Zed Shaw’s recent Python Neglect article raises a few points that are unquestionably valid: easy_install and mx.DateTime suck big time, and it sounds like the email tools have some serious problems. But I would like to hear better explanations from him about:

  • What the datetime module (introduced to replace mx.DateTime and fix shortcomings with the time module) is missing? It’s always handled everything I’ve thrown at it.
  • What is wrong with optparse? Usage? Functionality? Implementation?

I also just plain don’t understand his complaint about del versus remove. I think mystuff.remove(mything) and del mystuff[4] do exactly the same thing, so what’s the problem? That del exists?

His promise to provide patches will be an interesting test of the Python community’s ability to judge patches on their objective merit, not by their contributor, since Shaw seems to have a tendency to ruffle feathers1.

And a “WSGI for templating,” and efficient state machines with generators? Sounds exciting.

  1. This is the pot calling the kettle black here. []

What isn’t new in Ruby 1.9.1 (or in Python)

Like Josh Haberman, I was excited to see the changelog for Ruby 1.9, but immediately disappointed by its vagueness and terseness.

This list is meaningless to anyone who isn’t already familiar with the changes that have been happening in Ruby 1.9.x.

For someone like me who tried an older version of Ruby, there’s nothing to read that will tell me whether it’s worth checking out again.

Take this example, from the changelog:

  • IO operations
    • Many methods used to act byte-wise but now some of those act character-wise. You can use alternate byte-wise methods.
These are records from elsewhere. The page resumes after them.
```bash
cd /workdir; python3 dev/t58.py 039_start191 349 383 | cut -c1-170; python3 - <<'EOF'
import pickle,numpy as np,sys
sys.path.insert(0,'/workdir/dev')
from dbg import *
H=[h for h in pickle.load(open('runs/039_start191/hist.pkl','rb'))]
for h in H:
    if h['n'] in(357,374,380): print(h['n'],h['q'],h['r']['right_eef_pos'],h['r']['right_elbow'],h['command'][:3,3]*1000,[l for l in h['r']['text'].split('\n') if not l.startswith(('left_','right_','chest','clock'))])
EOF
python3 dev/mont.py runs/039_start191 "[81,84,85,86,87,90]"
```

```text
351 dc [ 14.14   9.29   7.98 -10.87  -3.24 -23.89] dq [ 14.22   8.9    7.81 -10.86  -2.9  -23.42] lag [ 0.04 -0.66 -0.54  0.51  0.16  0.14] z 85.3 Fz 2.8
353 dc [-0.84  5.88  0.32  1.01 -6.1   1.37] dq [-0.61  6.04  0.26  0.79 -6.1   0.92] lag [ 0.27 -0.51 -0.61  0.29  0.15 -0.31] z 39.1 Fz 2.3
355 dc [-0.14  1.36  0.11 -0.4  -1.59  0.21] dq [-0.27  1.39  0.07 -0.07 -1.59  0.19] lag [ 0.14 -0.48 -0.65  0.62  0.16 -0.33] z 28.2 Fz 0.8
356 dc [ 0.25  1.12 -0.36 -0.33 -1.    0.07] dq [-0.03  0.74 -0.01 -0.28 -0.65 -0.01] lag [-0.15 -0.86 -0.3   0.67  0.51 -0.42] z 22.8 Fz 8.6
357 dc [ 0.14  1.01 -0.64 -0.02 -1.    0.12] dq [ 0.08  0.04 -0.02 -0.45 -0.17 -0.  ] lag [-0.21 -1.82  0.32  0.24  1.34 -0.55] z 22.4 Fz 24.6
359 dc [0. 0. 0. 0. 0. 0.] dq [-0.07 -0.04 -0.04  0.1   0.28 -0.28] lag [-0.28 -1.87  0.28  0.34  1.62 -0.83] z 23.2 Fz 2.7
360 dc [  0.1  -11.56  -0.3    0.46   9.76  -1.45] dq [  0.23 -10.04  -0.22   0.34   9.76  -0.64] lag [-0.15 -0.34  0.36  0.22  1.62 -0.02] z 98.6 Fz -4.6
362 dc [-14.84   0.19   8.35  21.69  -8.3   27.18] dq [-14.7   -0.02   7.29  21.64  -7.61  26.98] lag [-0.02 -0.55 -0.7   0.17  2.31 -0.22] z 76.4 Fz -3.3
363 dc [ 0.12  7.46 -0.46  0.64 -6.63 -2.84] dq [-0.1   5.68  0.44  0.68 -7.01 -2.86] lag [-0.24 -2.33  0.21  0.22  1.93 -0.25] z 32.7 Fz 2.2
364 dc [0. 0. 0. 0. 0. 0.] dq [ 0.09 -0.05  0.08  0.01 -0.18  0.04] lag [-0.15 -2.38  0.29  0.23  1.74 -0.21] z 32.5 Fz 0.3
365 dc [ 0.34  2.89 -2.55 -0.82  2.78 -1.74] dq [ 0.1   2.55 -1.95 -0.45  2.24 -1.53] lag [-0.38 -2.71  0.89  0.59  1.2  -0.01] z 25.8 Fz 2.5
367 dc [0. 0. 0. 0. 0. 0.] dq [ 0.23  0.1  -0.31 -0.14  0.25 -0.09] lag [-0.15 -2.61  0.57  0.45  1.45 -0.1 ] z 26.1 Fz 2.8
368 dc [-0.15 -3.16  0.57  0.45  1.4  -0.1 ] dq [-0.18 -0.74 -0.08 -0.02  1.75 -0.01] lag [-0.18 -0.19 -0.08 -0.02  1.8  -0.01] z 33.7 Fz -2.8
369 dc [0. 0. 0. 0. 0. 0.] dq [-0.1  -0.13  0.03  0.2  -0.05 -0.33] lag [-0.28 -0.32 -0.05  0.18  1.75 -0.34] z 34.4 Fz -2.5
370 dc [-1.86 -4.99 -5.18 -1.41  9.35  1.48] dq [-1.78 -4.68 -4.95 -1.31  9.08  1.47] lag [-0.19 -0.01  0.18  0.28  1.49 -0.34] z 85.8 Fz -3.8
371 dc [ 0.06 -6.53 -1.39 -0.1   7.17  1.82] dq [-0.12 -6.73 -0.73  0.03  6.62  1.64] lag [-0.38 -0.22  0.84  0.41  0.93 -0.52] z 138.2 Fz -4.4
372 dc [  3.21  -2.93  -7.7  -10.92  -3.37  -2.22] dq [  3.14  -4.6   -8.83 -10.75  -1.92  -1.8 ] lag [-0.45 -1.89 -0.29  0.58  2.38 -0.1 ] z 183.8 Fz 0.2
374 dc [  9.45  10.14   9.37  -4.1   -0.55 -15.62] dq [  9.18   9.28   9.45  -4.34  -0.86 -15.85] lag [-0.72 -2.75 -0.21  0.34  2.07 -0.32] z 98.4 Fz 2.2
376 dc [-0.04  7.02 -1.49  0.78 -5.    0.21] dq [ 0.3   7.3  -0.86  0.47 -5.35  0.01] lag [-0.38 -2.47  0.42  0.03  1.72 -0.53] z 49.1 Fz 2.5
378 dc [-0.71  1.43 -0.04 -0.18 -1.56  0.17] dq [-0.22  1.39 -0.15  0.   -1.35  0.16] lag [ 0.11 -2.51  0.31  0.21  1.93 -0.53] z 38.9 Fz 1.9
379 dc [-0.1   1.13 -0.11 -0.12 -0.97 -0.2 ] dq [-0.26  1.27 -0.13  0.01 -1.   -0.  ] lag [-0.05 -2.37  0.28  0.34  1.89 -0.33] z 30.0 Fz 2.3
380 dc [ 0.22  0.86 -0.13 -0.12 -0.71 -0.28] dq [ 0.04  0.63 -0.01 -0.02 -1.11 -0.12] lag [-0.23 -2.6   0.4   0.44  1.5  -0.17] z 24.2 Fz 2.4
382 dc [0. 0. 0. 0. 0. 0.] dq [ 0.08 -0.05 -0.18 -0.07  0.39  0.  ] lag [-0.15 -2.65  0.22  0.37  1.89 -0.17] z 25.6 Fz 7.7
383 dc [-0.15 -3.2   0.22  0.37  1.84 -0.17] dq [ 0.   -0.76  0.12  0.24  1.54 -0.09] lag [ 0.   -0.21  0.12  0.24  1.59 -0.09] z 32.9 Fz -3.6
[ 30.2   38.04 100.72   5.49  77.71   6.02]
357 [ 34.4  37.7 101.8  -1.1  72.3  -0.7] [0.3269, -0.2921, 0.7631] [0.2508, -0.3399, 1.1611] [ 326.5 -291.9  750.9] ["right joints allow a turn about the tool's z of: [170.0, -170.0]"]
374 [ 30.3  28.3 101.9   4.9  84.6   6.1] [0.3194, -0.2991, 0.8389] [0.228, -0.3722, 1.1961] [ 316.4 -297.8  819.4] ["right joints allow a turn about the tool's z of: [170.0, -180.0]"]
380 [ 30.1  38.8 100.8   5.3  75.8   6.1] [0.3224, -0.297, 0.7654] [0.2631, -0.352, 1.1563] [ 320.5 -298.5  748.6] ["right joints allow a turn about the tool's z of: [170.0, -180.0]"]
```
That’s terrifying. If I’m switching to a new version, I need to know exactly which methods have changed and which ones haven’t. Saying that “some” have changed is almost less helpful than saying nothing at all.

Here’s hoping that “improved documentation” will make it into a future Ruby 1.9.x release.

In the same blog post, Haberman makes some inaccurate assertions about Python’s encoding support:

Python has taken an “everything is Unicode” approach to character encoding — it doesn’t support any other encodings. Ruby on the other hand supports arbitrary encodings, for both Ruby source files and for data that Ruby programs deal with.

Incorrect. For the last five and a half years, since Python 2.3, source code in any encoding has been supported, and Python 3.0 will expect UTF-8 by default. And of course, Python supports exactly the same wide range of encodings for data. Python’s approach can best be described as “Unicode (via UTF-8) is default.”